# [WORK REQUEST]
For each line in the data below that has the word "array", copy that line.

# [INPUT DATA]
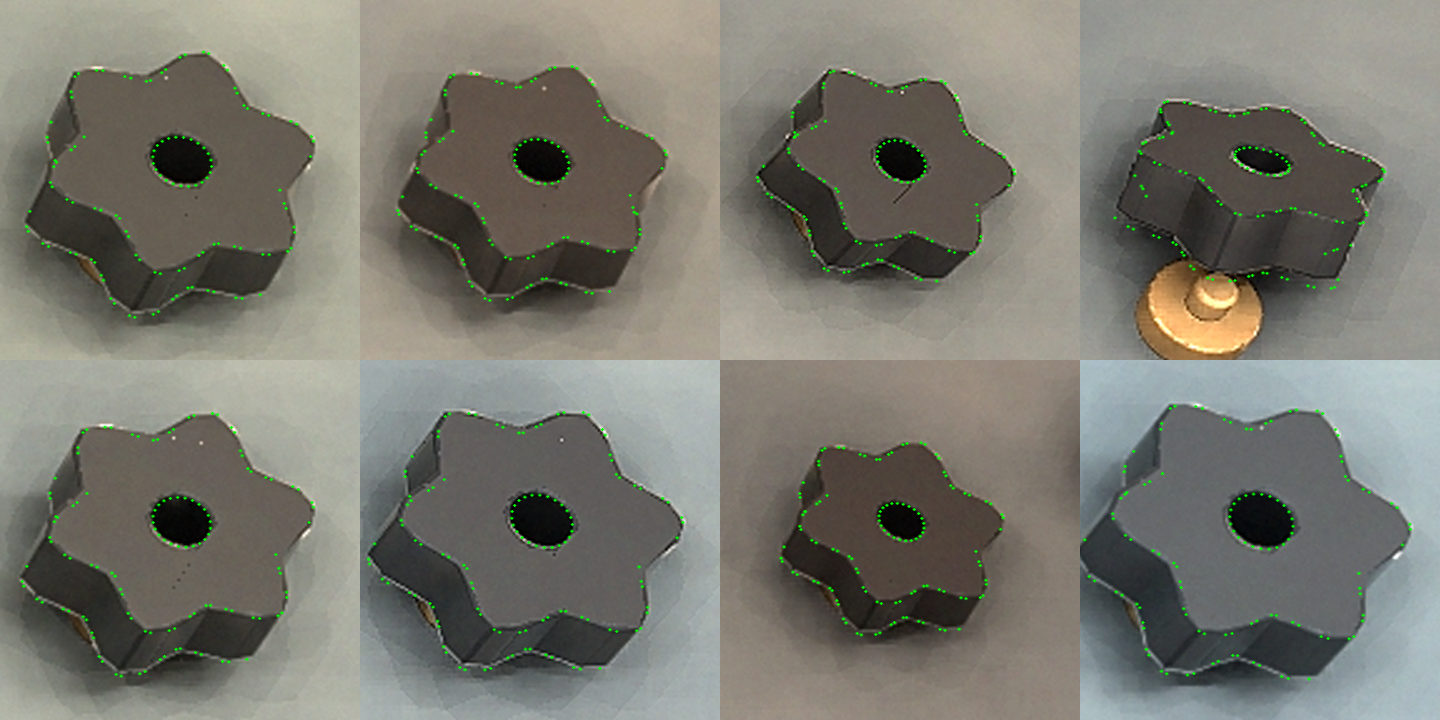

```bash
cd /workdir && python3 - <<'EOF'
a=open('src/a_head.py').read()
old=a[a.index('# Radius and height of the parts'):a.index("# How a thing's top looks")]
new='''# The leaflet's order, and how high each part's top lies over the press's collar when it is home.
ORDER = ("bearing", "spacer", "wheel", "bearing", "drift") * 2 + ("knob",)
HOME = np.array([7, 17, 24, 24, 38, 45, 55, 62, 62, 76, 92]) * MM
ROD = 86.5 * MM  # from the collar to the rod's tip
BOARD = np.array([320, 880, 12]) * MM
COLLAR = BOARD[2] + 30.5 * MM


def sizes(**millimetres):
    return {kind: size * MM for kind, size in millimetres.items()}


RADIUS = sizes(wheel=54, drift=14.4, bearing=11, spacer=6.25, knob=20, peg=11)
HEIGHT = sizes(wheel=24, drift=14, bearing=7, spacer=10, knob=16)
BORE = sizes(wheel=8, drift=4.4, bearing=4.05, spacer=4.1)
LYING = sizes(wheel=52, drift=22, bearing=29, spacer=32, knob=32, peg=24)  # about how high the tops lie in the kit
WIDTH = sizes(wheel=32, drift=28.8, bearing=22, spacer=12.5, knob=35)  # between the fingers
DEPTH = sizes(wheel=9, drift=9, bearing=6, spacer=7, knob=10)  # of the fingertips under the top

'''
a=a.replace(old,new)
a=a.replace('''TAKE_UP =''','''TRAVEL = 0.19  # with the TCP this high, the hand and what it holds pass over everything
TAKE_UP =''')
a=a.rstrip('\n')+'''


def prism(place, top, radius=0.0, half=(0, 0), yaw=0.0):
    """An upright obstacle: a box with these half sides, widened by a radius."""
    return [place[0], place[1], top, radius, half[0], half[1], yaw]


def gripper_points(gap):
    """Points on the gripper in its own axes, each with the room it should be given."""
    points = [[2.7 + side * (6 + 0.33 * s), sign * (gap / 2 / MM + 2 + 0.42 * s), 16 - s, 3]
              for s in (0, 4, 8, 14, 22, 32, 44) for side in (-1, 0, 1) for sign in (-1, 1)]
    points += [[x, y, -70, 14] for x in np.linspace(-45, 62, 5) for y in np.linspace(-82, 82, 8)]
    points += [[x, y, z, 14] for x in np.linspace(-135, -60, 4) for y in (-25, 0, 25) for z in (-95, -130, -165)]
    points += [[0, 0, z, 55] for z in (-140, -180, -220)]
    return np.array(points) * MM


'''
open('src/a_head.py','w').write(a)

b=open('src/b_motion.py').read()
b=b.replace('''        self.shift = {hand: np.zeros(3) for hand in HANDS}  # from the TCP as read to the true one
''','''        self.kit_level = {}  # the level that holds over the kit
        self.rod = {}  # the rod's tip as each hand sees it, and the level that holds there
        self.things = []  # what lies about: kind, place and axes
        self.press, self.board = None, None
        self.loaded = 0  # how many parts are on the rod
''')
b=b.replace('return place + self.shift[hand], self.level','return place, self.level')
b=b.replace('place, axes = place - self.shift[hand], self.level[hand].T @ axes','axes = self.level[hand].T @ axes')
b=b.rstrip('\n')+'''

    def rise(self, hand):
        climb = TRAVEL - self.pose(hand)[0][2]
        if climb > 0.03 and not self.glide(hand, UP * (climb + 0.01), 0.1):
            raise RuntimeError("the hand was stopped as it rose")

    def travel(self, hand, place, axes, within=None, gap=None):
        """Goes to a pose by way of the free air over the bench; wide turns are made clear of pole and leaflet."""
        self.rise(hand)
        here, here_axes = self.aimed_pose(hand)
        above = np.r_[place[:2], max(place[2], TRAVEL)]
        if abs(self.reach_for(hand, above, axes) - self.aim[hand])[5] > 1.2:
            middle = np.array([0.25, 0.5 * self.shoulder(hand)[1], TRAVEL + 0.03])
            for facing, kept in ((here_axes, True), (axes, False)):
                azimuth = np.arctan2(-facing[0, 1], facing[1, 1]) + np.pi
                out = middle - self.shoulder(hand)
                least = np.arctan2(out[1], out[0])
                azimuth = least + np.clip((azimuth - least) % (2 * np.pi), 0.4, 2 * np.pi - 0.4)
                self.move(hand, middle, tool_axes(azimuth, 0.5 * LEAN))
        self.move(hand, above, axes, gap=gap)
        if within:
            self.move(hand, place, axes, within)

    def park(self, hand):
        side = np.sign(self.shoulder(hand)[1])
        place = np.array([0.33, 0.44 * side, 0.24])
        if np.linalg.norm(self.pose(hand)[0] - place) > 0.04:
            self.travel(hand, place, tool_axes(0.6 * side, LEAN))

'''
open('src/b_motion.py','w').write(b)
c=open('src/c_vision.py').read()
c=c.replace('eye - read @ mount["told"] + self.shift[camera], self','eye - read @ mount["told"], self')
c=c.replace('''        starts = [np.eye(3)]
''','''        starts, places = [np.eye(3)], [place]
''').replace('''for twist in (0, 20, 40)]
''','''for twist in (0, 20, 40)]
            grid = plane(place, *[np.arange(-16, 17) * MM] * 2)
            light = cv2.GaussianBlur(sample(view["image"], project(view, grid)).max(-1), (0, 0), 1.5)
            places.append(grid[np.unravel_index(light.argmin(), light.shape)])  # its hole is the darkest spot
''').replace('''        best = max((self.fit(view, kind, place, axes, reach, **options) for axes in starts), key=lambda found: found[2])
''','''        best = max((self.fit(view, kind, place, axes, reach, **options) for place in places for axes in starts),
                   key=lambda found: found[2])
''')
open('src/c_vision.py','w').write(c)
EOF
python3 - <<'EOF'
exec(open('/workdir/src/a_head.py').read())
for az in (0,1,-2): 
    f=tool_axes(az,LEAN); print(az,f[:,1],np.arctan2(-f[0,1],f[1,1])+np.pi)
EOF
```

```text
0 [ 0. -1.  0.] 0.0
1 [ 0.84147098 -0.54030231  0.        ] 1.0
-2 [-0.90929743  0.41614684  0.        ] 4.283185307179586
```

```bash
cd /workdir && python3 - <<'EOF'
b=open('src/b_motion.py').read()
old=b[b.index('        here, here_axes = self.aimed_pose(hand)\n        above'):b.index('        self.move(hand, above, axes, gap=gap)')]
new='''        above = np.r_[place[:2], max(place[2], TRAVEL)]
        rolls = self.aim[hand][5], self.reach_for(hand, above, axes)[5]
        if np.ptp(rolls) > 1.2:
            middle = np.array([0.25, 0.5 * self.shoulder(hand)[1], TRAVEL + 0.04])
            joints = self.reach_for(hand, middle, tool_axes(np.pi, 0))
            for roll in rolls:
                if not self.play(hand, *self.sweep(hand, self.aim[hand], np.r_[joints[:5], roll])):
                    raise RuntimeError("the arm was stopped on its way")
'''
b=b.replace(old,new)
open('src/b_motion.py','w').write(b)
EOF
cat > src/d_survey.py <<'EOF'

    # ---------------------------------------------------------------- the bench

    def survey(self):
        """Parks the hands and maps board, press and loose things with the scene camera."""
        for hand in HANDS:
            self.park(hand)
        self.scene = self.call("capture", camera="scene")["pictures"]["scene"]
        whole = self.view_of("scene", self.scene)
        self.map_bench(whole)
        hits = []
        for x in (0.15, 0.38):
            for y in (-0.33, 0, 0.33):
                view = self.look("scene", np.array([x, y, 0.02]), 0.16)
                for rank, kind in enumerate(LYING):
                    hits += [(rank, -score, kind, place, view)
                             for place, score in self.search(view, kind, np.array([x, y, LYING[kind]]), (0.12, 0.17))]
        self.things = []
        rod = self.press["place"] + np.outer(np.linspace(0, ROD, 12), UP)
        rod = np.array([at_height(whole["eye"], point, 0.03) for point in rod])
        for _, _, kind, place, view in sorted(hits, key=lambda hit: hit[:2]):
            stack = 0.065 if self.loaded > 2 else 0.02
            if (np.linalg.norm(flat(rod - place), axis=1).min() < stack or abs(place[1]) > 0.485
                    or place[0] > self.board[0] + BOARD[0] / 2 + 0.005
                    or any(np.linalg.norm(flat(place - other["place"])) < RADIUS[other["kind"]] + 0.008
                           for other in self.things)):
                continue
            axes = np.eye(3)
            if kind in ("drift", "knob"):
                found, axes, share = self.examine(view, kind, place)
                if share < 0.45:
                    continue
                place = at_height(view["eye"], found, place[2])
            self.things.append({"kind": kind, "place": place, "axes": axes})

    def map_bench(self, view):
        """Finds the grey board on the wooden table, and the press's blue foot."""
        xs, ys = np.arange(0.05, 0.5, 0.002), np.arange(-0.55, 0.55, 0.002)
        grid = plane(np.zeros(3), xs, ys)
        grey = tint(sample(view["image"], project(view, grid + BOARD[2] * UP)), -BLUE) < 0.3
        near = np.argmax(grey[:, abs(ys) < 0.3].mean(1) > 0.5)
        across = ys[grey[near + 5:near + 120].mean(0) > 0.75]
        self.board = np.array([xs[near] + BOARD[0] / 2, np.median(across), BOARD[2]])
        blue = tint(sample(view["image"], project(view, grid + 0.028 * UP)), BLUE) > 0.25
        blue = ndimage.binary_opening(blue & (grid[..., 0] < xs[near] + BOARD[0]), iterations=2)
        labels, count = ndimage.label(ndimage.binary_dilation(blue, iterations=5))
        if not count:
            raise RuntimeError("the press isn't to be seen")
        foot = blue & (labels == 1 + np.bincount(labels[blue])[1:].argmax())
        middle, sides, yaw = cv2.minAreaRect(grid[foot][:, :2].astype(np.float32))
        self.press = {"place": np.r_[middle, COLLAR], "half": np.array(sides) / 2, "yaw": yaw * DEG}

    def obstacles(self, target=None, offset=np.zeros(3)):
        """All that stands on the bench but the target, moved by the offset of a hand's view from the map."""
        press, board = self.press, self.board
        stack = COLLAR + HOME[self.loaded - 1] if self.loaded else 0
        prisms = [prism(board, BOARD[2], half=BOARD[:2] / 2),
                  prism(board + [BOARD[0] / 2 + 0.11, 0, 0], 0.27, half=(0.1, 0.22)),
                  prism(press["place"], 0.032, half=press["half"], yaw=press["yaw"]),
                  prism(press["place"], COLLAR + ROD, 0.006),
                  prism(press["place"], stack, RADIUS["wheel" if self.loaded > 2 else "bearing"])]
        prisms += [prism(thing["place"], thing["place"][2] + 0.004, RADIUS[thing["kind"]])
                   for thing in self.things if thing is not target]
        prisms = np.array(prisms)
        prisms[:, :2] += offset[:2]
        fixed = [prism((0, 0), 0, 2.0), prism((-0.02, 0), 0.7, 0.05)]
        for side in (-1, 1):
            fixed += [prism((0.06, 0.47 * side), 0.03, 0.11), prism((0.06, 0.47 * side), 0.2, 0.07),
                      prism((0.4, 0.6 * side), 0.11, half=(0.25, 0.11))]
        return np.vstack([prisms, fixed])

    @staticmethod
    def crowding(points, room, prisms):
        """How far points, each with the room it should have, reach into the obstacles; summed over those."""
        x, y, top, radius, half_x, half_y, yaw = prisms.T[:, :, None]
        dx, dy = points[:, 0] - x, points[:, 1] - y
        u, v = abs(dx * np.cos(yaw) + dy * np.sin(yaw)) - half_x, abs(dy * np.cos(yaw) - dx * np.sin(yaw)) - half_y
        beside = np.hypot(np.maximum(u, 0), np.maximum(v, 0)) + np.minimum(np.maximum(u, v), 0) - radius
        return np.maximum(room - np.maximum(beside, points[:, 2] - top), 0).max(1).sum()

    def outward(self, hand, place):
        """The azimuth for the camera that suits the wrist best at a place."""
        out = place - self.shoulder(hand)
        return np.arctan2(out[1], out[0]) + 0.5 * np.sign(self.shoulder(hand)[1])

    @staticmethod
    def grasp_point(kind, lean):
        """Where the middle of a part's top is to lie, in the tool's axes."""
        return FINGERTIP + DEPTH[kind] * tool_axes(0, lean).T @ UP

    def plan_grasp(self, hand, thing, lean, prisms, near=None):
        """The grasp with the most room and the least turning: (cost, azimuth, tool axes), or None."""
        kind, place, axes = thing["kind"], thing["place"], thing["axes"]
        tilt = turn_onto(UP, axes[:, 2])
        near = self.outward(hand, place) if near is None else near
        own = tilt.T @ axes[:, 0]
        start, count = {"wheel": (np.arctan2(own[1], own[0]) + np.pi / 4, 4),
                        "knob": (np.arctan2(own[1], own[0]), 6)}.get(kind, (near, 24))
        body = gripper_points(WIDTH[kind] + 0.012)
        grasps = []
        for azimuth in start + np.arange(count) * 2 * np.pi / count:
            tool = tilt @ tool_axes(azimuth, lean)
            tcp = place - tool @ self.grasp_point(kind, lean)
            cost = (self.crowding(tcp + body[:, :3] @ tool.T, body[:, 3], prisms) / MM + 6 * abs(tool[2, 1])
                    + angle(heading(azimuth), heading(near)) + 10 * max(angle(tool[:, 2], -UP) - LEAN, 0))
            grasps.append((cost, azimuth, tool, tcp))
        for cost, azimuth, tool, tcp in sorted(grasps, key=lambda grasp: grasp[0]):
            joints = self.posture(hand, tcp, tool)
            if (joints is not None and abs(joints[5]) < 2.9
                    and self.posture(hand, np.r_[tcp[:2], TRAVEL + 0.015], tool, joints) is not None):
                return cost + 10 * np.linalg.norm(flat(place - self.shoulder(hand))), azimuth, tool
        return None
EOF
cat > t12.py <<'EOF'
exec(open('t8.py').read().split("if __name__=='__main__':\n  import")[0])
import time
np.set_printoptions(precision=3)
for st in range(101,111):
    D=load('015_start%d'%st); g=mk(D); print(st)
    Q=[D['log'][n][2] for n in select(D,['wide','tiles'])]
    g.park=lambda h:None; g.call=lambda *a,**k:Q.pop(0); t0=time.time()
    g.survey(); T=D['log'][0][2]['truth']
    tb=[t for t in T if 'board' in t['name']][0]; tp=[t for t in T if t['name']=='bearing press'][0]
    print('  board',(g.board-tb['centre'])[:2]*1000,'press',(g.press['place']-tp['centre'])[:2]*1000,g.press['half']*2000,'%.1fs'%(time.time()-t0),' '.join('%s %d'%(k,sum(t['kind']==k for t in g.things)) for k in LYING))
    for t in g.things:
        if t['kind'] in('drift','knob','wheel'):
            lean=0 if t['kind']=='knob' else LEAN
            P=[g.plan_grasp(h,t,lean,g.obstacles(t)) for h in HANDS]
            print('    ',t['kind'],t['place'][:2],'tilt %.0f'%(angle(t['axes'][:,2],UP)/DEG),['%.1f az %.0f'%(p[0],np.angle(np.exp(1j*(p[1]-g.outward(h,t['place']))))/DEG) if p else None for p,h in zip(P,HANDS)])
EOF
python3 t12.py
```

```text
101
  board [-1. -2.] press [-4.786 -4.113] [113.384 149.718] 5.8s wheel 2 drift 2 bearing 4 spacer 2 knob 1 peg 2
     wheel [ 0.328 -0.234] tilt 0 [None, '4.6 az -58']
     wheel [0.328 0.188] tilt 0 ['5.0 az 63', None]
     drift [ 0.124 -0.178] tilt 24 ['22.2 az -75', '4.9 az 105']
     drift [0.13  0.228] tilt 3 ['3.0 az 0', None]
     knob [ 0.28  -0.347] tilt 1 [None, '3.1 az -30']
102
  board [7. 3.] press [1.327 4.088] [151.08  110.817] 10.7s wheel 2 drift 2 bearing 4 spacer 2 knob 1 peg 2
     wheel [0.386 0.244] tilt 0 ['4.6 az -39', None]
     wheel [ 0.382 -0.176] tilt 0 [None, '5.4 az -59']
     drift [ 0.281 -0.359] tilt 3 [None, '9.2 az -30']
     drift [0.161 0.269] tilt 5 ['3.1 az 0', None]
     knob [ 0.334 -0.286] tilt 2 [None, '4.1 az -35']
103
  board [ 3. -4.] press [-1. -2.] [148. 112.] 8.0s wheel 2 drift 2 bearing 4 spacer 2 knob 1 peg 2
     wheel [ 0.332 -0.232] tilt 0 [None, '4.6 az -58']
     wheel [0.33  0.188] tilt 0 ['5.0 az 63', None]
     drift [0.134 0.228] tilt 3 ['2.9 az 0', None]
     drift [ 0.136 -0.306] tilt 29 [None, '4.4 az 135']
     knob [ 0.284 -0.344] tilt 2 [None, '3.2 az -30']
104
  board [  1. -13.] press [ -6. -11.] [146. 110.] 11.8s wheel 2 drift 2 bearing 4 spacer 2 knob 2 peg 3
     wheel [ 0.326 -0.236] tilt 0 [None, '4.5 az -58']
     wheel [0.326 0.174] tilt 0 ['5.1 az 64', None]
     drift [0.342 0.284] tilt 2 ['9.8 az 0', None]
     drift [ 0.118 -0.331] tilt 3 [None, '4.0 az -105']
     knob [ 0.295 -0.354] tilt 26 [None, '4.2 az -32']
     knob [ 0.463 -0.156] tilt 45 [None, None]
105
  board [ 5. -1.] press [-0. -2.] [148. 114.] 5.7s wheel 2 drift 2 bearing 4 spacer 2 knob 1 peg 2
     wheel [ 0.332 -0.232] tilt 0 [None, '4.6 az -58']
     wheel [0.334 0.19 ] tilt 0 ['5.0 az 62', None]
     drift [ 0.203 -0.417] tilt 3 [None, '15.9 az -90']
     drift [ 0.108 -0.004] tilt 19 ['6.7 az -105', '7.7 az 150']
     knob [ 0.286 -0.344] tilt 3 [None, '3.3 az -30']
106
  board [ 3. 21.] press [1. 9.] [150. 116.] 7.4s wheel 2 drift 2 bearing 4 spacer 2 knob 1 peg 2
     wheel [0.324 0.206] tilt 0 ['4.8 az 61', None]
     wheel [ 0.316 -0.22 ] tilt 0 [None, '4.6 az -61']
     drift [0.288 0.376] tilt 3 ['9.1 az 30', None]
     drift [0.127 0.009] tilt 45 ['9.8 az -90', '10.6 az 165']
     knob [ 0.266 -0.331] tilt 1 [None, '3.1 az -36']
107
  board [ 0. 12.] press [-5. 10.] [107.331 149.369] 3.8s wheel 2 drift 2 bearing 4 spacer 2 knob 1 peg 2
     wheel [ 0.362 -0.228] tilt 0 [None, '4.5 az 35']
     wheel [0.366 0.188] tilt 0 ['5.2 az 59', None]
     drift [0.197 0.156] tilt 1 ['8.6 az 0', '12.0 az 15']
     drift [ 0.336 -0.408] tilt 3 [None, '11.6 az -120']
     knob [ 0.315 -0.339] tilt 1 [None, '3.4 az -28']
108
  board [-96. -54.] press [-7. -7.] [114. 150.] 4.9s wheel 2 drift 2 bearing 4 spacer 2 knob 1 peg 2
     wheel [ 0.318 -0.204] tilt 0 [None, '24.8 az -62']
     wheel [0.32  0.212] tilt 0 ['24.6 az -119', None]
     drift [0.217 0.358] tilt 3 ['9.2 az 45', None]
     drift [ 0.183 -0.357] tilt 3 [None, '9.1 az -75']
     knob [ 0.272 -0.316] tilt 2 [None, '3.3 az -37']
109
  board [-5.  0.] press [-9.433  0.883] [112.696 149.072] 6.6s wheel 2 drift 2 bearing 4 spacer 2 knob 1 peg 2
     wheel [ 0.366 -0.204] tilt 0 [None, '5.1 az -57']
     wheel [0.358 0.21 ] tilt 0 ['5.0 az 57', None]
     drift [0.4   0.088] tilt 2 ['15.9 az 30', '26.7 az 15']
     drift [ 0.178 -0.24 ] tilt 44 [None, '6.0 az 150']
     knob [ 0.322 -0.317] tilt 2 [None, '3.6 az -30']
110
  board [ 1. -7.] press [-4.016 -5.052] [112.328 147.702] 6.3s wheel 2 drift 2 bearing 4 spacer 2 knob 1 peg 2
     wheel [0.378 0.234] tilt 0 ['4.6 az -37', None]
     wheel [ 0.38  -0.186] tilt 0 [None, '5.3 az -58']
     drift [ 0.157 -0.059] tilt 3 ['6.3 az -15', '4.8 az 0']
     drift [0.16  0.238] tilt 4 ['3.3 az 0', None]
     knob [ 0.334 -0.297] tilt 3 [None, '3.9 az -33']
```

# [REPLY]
HOME = np.array([7, 17, 24, 24, 38, 45, 55, 62, 62, 76, 92]) * MM
BOARD = np.array([320, 880, 12]) * MM
    return np.array(points) * MM
            middle = np.array([0.25, 0.5 * self.shoulder(hand)[1], TRAVEL + 0.03])
        place = np.array([0.33, 0.44 * side, 0.24])
            middle = np.array([0.25, 0.5 * self.shoulder(hand)[1], TRAVEL + 0.04])
                view = self.look("scene", np.array([x, y, 0.02]), 0.16)
                             for place, score in self.search(view, kind, np.array([x, y, LYING[kind]]), (0.12, 0.17))]
        rod = np.array([at_height(whole["eye"], point, 0.03) for point in rod])
        self.board = np.array([xs[near] + BOARD[0] / 2, np.median(across), BOARD[2]])
        self.press = {"place": np.r_[middle, COLLAR], "half": np.array(sides) / 2, "yaw": yaw * DEG}
        prisms = np.array(prisms)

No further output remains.